Where there are conflicts of interests (s 175), the company may waive (presumably by the board of directors) its interest by implementing a clause in the articles of association (s 180). This was made clear in the case of Boulting v Association of Cinematograph, Television and Allied Technicians [1963] 2 QB 606 per Upjohn LJ.
However, this precedent does not permit the waiver of the section 172 duty, this is an inexorable duty. Section 172 is an important feature because it upholds the “enlightened shareholder value” approach which embraces the stakeholder approach without sacrificing the interests of the shareholders.
A nominee director is authorised to take into consideration the interests of his or her appointer, but only under the condition that they coincide with that of the company and that his decision as a director is made in what he bona fide considers to be in the best interests of the company.
In any event that the interests collide and one must prevail, the duty to the company trumps that of to the nominator. There may some slight pliability in a small “close” company, but, customarily directors’ duties are sacrosanct.
Fraudulent Use of Nominee Directors
It has been frequently picked up on that the use of nominee directors has been used by disqualified directors. Online services offer the ability to acquire a fictitious nominee director to be added to the documentation of a company, all at the click of a button and a small nominal fee. There is no public register for the nominators, the only name is that of the nominee, thus adding a level fraudulent protection for the wrongdoers.
Concluding Thoughts
It is evident that a nominee director is placed in unfavourable position. The desire to uphold and implement his appointers interests will always be key concern of the nominee, but the current position at law tends to ignore the commercial reality aspect of a nominee director. The law as it stands persists to hold its ground in that the nominee director must put forward the interests of the company, before that of the nominator, and only if they coincide can they be taken into consideration.

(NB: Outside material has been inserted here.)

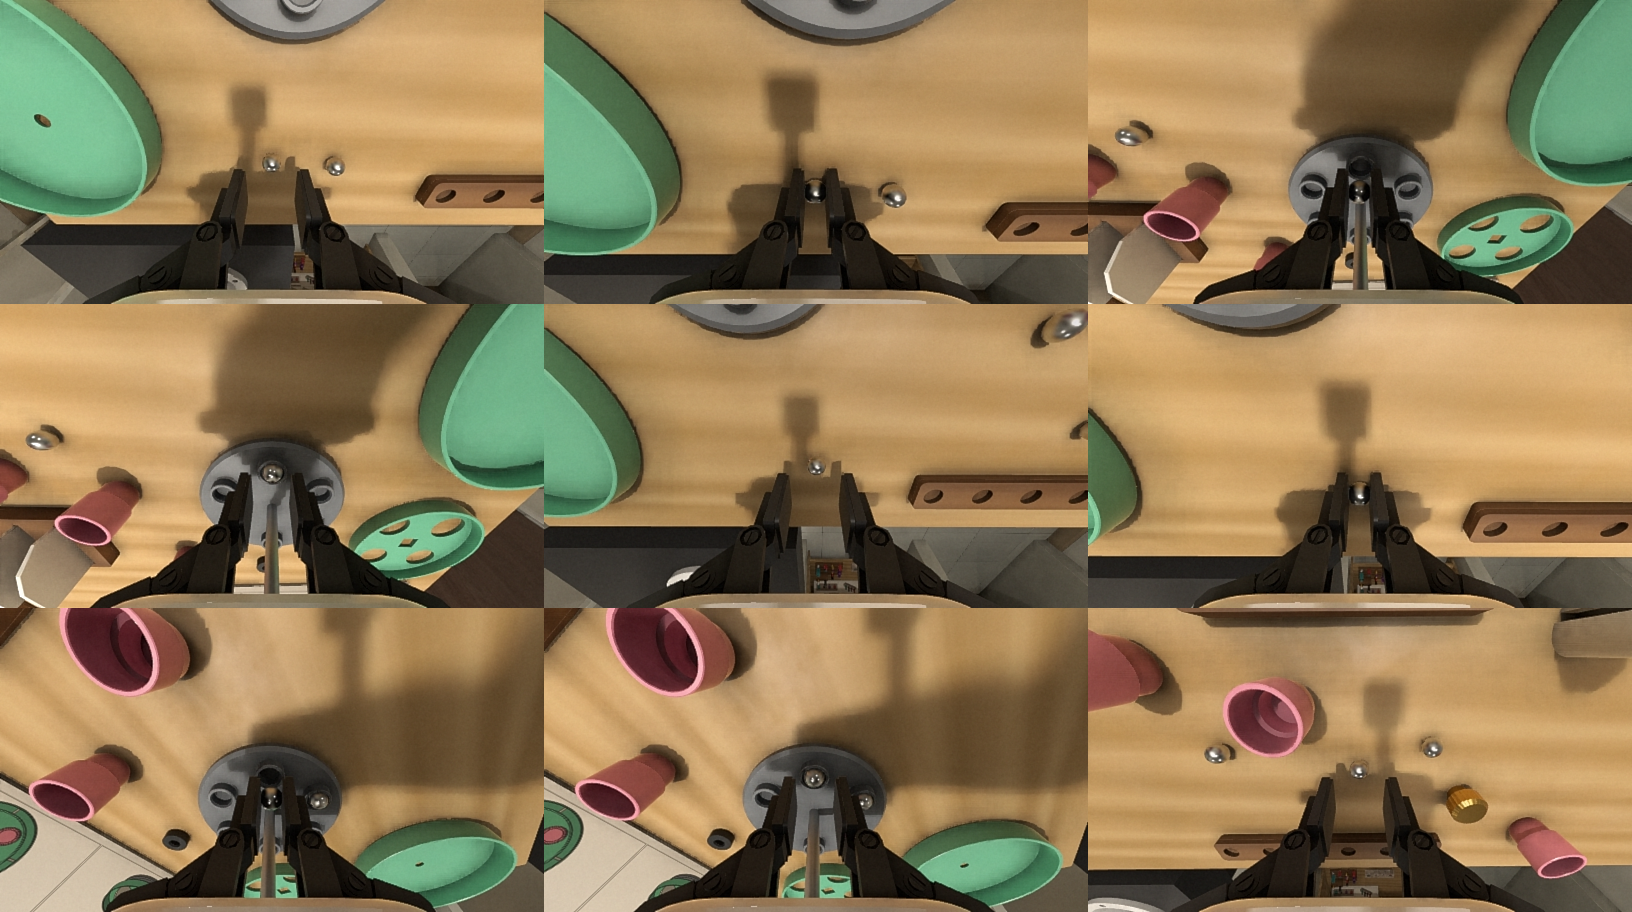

There is always space for reform, especially with the history of company law in the UK. A considerable approach would be that of New Zealand Companies Act 1993(section 131(2)(3)(4)). They have incorporated legislation to facilitate and recognise the position of the nominee director. They list a few instances where a company may waive their interests for that of the holding company, part of the act reads:
‘A director of a company that is a wholly-owned subsidiary may, when exercising powers or performing duties as a director, if expressly permitted to do so by the constitution of the company, act in a manner which he or she believes is in the best interests of that company’s holding company even though it may not be in the best interests of the company.’
Enacting legislation such as the New Zealand approach would help alleviate the problems that nominee directors are currently facing in the UK today.